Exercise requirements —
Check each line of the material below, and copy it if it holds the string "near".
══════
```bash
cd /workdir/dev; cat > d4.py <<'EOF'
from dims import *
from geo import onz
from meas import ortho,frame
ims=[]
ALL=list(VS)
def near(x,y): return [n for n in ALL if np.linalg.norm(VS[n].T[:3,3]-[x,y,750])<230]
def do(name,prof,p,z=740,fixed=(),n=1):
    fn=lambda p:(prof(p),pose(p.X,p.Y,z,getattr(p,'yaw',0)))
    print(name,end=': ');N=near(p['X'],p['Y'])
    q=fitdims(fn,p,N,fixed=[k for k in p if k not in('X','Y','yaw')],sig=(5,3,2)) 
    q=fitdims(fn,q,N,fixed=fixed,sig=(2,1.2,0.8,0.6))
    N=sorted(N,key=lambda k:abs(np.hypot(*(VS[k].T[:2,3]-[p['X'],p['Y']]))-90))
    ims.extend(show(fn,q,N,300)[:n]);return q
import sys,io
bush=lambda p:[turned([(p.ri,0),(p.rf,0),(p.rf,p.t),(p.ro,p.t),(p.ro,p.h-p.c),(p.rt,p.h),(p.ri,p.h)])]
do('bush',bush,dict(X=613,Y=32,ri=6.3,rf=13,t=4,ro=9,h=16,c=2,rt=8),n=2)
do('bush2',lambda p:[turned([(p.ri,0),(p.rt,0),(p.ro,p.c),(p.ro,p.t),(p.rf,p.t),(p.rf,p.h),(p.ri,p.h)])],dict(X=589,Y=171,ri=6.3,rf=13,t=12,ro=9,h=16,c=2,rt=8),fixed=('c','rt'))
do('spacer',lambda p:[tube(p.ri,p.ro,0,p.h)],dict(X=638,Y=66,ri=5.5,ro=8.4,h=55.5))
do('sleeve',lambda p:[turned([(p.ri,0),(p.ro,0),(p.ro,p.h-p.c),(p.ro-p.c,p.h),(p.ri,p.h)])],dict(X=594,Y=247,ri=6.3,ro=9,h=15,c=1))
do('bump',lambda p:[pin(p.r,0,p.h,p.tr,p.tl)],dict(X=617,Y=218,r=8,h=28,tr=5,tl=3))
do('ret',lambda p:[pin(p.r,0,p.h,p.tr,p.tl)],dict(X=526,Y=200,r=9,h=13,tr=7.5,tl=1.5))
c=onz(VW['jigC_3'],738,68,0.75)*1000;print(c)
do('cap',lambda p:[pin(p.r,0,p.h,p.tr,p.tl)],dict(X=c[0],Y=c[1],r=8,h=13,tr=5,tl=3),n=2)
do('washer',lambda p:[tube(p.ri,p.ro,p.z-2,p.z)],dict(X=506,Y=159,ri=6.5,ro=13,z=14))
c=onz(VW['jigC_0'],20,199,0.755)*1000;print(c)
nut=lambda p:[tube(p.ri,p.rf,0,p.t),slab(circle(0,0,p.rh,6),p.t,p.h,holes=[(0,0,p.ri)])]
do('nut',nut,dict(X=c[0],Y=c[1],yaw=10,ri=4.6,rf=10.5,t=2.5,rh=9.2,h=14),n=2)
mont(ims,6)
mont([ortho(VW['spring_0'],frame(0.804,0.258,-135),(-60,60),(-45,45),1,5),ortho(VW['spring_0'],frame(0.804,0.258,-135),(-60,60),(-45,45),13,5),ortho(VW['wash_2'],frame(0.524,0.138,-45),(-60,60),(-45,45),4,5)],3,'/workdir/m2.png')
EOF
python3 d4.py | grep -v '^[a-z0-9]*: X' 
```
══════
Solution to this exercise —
def near(x,y): return [n for n in ALL if np.linalg.norm(VS[n].T[:3,3]-[x,y,750])<230]
    print(name,end=': ');N=near(p['X'],p['Y'])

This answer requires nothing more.